Hunt unveils £55bn fiscal squeeze as UK economic outlook darkens

British households are set for the steepest fall in living standards on record and the highest tax burden since the second world war after Jeremy Hunt laid out plans to cut public spending and raise revenue to fill a £55bn fiscal hole.

The chancellor told a sombre House of Commons that a massive fiscal consolidation, including £30bn of spending cuts and £25bn of tax rises, was needed to restore Britain’s credibility and tame inflation.

“We are asking more from those who have more,” he said. But forecasts by the independent Office for Budget Responsibility highlighted the coming pain for the entire country.

The OBR, whose projections underpin the government’s efforts to restore the public finances to health after Liz Truss’s disastrous premiership, said the economy would shrink 1.4 per cent next year and would not regain pre-pandemic levels until late 2024.

It added that high inflation, forecast to remain at 7.4 per cent next year, will erode real wages. Living standards are projected to fall by the most in six decades, down 7 per cent over the two financial years to 2023-24 — despite more than £100bn of additional government support. The decline would wipe out the previous eight years’ growth.

The main goal of the chancellor’s tax rises and spending cuts was to reassure markets that the UK had returned to prudent management of the nation’s resources.

The pound fell 0.6 per cent to $1.18 against the dollar, while UK government bonds rallied after the chancellor’s speech to finish flat on the day.

While former chancellor Kwasi Kwarteng’s September ‘mini’ Budget was the largest tax-cutting plan for 50 years, Thursday’s statement was the biggest tax-raising effort for 30 years other than during the pandemic.
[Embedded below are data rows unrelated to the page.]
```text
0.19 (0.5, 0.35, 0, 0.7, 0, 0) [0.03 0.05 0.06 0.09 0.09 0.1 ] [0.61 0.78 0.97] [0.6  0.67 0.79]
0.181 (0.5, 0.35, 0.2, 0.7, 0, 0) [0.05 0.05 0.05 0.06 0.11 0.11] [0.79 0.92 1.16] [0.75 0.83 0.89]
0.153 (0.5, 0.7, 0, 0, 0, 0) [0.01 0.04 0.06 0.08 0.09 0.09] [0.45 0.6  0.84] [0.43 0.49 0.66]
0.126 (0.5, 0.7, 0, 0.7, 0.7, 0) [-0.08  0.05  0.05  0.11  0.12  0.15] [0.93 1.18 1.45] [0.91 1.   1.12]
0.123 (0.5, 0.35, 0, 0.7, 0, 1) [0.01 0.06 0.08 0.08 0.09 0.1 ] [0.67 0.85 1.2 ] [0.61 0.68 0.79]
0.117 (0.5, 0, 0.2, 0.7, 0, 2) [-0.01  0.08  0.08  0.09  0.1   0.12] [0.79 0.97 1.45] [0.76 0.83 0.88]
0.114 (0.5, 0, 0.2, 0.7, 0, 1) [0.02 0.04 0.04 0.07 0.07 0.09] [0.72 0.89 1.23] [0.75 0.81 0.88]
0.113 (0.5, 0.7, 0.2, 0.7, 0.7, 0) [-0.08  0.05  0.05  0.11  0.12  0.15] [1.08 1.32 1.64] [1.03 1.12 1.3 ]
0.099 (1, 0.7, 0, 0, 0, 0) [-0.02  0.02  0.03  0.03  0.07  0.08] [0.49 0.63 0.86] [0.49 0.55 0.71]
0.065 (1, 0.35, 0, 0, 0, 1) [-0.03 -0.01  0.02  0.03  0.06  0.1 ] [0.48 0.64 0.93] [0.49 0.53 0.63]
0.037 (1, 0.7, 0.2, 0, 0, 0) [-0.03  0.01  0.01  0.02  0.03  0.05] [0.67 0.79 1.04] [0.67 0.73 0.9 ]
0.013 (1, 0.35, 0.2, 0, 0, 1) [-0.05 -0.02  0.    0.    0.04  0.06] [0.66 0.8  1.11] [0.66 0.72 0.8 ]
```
The OBR said that by 2027-2028 Britain’s tax burden would be 37.1 per cent of gross domestic product — a postwar record.

Much of the fiscal consolidation, including “stealth” rises in taxes and a big squeeze on public spending, is scheduled for the years after an expected general election in 2024. Rachel Reeves, Labour Treasury spokesperson, said it was intended as an election “trap” for her party.

But one of the biggest increases in taxation — freezing national insurance thresholds for businesses — will take effect from April 2023 and raise £5.8bn by 2028. A windfall tax on energy companies will raise £14bn next year.

Some £35bn in savings, by far the fiscal consolidation’s biggest component, will come from holding down public spending during the next parliament while freezing capital spending.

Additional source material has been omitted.